Organic, European baby formulas are an ideal choice since they offer a clean ingredient label
while also containing all of the necessary vitamins and nutrients that your baby needs to thrive.

Some of our favorite brands include:
Holle Baby Formula
HiPP Baby Formula
Jovie Baby Formula

One of the reasons why breastmilk is so good for babies is the prebiotics and probiotics that it
contains. Look for a formula that also contains these ingredients to help support healthy
digestion and gut health. If your baby has a hard time digesting standard baby formula, look for
one that is made from goat’s milk, rather than cow’s milk. This can be much easier for babies to
digest who have sensitivities to cow’s milk, given the different protein profile.

Tips for Overcoming Breastfeeding Challenges

It’s no secret that breastfeeding can be incredibly challenging. If you’re having a difficult time
with breastfeeding but you’re not ready to throw in the towel yet, consult with a lactation
consultant for help. Lactation consultants can help you identify what the challenges are and help
you implement methods to overcome these challenges.

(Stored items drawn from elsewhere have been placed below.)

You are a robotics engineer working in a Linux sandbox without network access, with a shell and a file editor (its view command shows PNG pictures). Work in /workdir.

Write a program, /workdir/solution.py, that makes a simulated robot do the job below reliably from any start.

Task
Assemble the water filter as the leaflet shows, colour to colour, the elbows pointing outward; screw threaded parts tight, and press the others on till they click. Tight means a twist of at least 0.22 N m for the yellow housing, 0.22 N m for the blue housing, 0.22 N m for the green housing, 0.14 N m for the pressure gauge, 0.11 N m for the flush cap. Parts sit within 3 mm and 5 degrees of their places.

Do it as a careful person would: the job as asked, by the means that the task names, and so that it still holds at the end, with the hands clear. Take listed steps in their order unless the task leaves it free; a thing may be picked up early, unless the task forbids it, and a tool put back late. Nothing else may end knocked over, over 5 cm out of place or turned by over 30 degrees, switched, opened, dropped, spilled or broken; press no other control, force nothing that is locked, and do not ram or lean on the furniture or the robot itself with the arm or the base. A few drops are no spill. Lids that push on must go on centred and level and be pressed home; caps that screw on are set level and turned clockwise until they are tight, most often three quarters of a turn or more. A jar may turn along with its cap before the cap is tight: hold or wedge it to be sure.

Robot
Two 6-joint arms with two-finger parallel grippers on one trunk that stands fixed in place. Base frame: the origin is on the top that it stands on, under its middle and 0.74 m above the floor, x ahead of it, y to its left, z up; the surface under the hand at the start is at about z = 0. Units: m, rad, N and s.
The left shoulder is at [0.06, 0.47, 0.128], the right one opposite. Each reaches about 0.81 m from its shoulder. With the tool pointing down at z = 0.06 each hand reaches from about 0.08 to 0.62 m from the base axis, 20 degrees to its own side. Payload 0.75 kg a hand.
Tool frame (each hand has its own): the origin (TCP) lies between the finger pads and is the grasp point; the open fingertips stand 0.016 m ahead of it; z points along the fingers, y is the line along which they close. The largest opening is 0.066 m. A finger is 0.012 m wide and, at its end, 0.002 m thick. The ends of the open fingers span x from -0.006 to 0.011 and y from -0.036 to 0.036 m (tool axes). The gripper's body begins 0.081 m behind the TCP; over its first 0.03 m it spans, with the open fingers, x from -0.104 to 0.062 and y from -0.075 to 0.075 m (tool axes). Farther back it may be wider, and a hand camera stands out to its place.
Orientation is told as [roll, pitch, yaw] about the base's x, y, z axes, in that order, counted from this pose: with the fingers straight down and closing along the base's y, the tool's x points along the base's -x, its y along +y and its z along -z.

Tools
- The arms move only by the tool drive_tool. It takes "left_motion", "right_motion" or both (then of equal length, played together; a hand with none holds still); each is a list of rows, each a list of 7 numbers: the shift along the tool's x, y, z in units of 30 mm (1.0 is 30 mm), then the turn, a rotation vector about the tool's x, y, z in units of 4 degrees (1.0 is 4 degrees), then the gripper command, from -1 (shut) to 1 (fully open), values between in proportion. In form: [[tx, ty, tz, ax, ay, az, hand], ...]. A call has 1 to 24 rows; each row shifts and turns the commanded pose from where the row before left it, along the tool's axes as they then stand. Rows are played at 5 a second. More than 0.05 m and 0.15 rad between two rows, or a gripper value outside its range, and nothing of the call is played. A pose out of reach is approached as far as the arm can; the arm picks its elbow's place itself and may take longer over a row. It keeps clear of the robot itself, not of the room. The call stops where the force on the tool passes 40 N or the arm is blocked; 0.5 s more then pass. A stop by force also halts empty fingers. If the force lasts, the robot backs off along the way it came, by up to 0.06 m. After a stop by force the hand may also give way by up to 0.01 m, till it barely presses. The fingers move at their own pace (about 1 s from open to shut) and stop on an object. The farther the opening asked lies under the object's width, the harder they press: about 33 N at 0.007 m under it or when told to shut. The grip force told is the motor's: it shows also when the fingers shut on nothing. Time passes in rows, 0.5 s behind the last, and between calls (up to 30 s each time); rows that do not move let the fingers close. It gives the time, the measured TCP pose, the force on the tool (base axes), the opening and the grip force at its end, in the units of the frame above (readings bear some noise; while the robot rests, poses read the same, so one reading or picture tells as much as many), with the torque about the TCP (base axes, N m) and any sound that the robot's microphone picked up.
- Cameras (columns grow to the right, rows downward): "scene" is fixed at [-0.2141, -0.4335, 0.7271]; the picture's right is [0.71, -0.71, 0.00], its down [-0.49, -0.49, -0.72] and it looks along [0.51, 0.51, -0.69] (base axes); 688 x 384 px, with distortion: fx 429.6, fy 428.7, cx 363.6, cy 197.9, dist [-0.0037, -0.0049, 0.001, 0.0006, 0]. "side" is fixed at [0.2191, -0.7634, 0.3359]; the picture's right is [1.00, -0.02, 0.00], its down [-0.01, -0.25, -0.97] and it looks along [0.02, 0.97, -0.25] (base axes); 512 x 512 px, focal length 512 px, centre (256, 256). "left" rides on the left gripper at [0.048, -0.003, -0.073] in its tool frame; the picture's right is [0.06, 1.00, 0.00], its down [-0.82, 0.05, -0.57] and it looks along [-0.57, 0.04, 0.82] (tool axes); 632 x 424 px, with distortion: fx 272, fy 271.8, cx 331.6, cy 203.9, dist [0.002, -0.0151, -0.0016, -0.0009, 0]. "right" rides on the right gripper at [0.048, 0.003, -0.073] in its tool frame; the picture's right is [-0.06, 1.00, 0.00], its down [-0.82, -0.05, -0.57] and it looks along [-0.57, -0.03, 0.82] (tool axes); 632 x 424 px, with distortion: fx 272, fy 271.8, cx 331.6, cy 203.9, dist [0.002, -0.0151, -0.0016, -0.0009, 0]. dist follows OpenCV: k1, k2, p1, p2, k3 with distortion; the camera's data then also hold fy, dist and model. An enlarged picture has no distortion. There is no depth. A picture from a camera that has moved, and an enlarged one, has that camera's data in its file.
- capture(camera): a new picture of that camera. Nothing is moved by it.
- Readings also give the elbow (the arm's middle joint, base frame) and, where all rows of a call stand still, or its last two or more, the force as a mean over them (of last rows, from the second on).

What About Combination Feeding?

In some situations, feeding your baby a combination of breastmilk and formula may be
necessary. If you need to feed your baby both breastmilk and formula, make sure to pay
attention to how your baby tolerates the formula and find one that they can digest easily. Wait
until your baby is at least four weeks old to introduce a bottle (if you don’t want to switch to
exclusive bottle feeding yet) to help avoid nipple confusion. Also, make sure to use a bottle that
they enjoy drinking from – this may require you to test out a couple of different types first.